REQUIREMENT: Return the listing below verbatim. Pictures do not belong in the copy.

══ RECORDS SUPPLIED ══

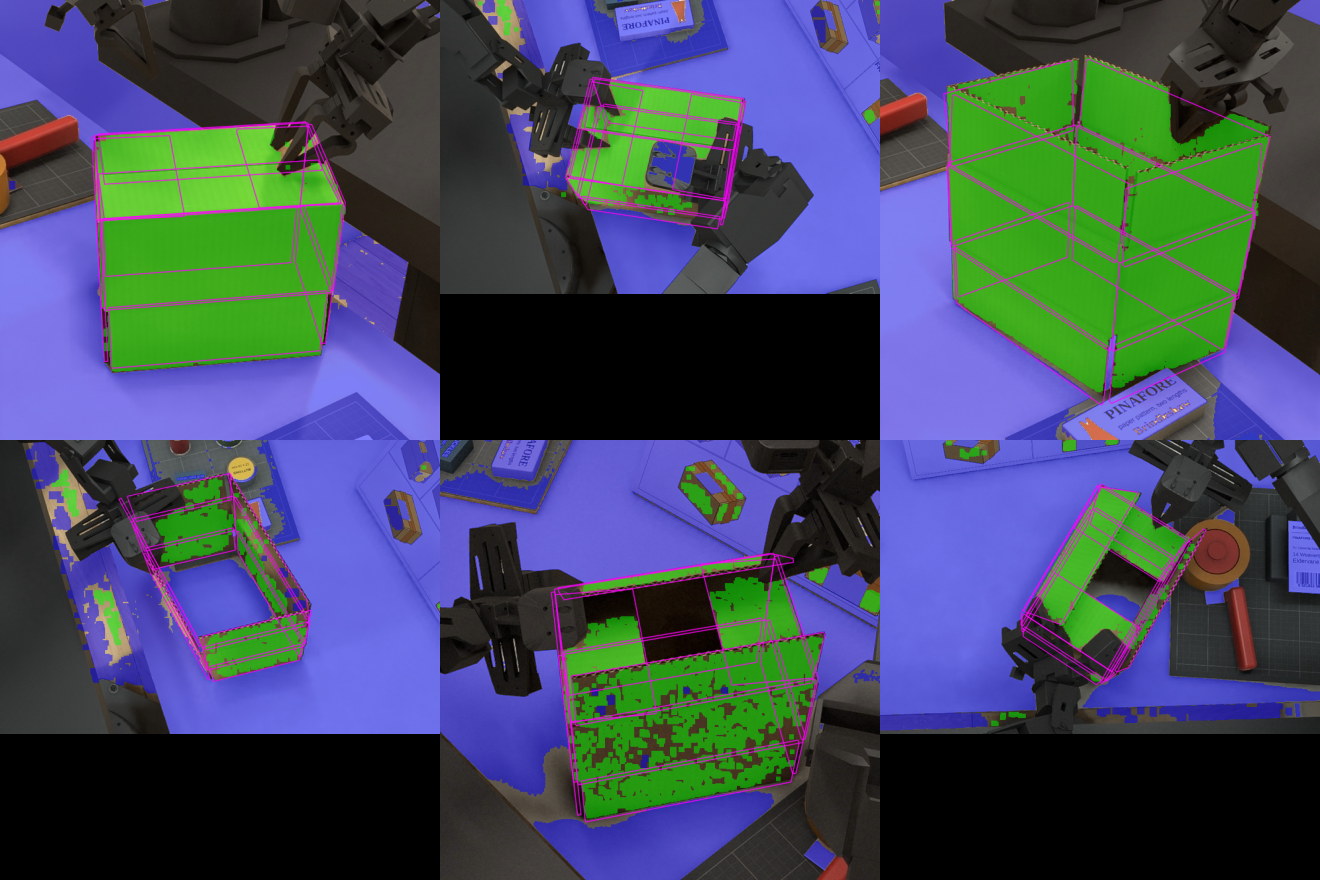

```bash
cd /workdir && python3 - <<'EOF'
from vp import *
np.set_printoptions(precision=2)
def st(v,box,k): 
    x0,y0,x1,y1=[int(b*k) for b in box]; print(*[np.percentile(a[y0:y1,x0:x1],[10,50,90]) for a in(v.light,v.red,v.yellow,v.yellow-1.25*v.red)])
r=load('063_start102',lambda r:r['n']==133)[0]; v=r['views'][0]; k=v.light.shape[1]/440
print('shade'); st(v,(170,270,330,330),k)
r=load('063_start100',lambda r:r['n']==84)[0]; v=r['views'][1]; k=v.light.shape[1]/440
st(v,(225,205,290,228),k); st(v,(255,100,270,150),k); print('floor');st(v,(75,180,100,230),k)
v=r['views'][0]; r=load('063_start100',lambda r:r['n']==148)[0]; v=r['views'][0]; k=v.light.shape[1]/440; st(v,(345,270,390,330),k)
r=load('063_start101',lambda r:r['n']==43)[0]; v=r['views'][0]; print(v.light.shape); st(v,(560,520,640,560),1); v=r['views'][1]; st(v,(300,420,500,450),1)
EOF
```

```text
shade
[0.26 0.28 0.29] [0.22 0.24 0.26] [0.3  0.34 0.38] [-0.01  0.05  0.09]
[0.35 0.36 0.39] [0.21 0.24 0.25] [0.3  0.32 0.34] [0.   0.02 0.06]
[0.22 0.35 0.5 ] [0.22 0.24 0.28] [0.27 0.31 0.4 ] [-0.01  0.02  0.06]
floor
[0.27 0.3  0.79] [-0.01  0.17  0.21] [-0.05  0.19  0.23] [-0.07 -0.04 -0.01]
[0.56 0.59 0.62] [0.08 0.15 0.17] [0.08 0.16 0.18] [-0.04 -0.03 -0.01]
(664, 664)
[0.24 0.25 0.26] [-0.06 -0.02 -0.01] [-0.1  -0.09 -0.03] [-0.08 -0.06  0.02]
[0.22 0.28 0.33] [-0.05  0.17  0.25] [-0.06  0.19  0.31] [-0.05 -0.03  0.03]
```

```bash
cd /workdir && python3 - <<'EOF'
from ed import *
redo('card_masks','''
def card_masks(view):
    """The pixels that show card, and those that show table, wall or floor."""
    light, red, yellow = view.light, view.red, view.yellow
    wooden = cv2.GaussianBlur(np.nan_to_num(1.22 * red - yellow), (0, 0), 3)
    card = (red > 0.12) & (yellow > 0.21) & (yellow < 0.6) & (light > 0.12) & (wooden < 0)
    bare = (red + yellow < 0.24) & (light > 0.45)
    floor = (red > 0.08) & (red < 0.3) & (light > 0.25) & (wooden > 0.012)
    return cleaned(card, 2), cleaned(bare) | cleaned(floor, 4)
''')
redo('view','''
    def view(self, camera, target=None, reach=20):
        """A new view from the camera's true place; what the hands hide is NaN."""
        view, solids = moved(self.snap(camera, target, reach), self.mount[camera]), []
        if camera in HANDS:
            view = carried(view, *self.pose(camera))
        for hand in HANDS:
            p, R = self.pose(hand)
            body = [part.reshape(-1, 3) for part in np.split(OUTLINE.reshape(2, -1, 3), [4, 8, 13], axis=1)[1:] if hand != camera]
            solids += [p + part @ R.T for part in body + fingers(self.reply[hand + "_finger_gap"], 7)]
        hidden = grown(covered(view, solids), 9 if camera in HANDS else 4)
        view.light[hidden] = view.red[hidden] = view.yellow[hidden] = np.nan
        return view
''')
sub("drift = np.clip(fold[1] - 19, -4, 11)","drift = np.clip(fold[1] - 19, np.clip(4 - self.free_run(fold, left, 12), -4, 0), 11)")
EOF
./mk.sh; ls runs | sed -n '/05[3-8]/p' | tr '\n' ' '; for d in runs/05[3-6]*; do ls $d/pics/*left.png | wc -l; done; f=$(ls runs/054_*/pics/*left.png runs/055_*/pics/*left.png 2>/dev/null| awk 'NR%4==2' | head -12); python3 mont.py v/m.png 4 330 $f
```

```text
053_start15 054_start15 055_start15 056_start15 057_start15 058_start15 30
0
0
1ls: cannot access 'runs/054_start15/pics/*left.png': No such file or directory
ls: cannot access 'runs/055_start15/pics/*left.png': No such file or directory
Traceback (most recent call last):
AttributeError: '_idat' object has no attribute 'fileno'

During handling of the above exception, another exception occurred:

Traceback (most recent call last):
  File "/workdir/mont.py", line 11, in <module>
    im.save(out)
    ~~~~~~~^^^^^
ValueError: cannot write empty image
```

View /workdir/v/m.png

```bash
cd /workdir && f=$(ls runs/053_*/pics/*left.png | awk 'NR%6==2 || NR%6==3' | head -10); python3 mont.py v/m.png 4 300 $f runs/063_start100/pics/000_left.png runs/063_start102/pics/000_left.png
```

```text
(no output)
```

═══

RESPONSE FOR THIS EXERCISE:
```bash
cd /workdir && python3 - <<'EOF'
from vp import *
np.set_printoptions(precision=2)
def st(v,box,k): 
    x0,y0,x1,y1=[int(b*k) for b in box]; print(*[np.percentile(a[y0:y1,x0:x1],[10,50,90]) for a in(v.light,v.red,v.yellow,v.yellow-1.25*v.red)])
r=load('063_start102',lambda r:r['n']==133)[0]; v=r['views'][0]; k=v.light.shape[1]/440
print('shade'); st(v,(170,270,330,330),k)
r=load('063_start100',lambda r:r['n']==84)[0]; v=r['views'][1]; k=v.light.shape[1]/440
st(v,(225,205,290,228),k); st(v,(255,100,270,150),k); print('floor');st(v,(75,180,100,230),k)
v=r['views'][0]; r=load('063_start100',lambda r:r['n']==148)[0]; v=r['views'][0]; k=v.light.shape[1]/440; st(v,(345,270,390,330),k)
r=load('063_start101',lambda r:r['n']==43)[0]; v=r['views'][0]; print(v.light.shape); st(v,(560,520,640,560),1); v=r['views'][1]; st(v,(300,420,500,450),1)
EOF
```

```text
shade
[0.26 0.28 0.29] [0.22 0.24 0.26] [0.3  0.34 0.38] [-0.01  0.05  0.09]
[0.35 0.36 0.39] [0.21 0.24 0.25] [0.3  0.32 0.34] [0.   0.02 0.06]
[0.22 0.35 0.5 ] [0.22 0.24 0.28] [0.27 0.31 0.4 ] [-0.01  0.02  0.06]
floor
[0.27 0.3  0.79] [-0.01  0.17  0.21] [-0.05  0.19  0.23] [-0.07 -0.04 -0.01]
[0.56 0.59 0.62] [0.08 0.15 0.17] [0.08 0.16 0.18] [-0.04 -0.03 -0.01]
(664, 664)
[0.24 0.25 0.26] [-0.06 -0.02 -0.01] [-0.1  -0.09 -0.03] [-0.08 -0.06  0.02]
[0.22 0.28 0.33] [-0.05  0.17  0.25] [-0.06  0.19  0.31] [-0.05 -0.03  0.03]
```

```bash
cd /workdir && python3 - <<'EOF'
from ed import *
redo('card_masks','''
def card_masks(view):
    """The pixels that show card, and those that show table, wall or floor."""
    light, red, yellow = view.light, view.red, view.yellow
    wooden = cv2.GaussianBlur(np.nan_to_num(1.22 * red - yellow), (0, 0), 3)
    card = (red > 0.12) & (yellow > 0.21) & (yellow < 0.6) & (light > 0.12) & (wooden < 0)
    bare = (red + yellow < 0.24) & (light > 0.45)
    floor = (red > 0.08) & (red < 0.3) & (light > 0.25) & (wooden > 0.012)
    return cleaned(card, 2), cleaned(bare) | cleaned(floor, 4)
''')
redo('view','''
    def view(self, camera, target=None, reach=20):
        """A new view from the camera's true place; what the hands hide is NaN."""
        view, solids = moved(self.snap(camera, target, reach), self.mount[camera]), []
        if camera in HANDS:
            view = carried(view, *self.pose(camera))
        for hand in HANDS:
            p, R = self.pose(hand)
            body = [part.reshape(-1, 3) for part in np.split(OUTLINE.reshape(2, -1, 3), [4, 8, 13], axis=1)[1:] if hand != camera]
            solids += [p + part @ R.T for part in body + fingers(self.reply[hand + "_finger_gap"], 7)]
        hidden = grown(covered(view, solids), 9 if camera in HANDS else 4)
        view.light[hidden] = view.red[hidden] = view.yellow[hidden] = np.nan
        return view
''')
sub("drift = np.clip(fold[1] - 19, -4, 11)","drift = np.clip(fold[1] - 19, np.clip(4 - self.free_run(fold, left, 12), -4, 0), 11)")
EOF
./mk.sh; ls runs | sed -n '/05[3-8]/p' | tr '\n' ' '; for d in runs/05[3-6]*; do ls $d/pics/*left.png | wc -l; done; f=$(ls runs/054_*/pics/*left.png runs/055_*/pics/*left.png 2>/dev/null| awk 'NR%4==2' | head -12); python3 mont.py v/m.png 4 330 $f
```

```text
053_start15 054_start15 055_start15 056_start15 057_start15 058_start15 30
0
0
1ls: cannot access 'runs/054_start15/pics/*left.png': No such file or directory
ls: cannot access 'runs/055_start15/pics/*left.png': No such file or directory
Traceback (most recent call last):
AttributeError: '_idat' object has no attribute 'fileno'

During handling of the above exception, another exception occurred:

Traceback (most recent call last):
  File "/workdir/mont.py", line 11, in <module>
    im.save(out)
    ~~~~~~~^^^^^
ValueError: cannot write empty image
```

View /workdir/v/m.png

```bash
cd /workdir && f=$(ls runs/053_*/pics/*left.png | awk 'NR%6==2 || NR%6==3' | head -10); python3 mont.py v/m.png 4 300 $f runs/063_start100/pics/000_left.png runs/063_start102/pics/000_left.png
```

```text
(no output)
```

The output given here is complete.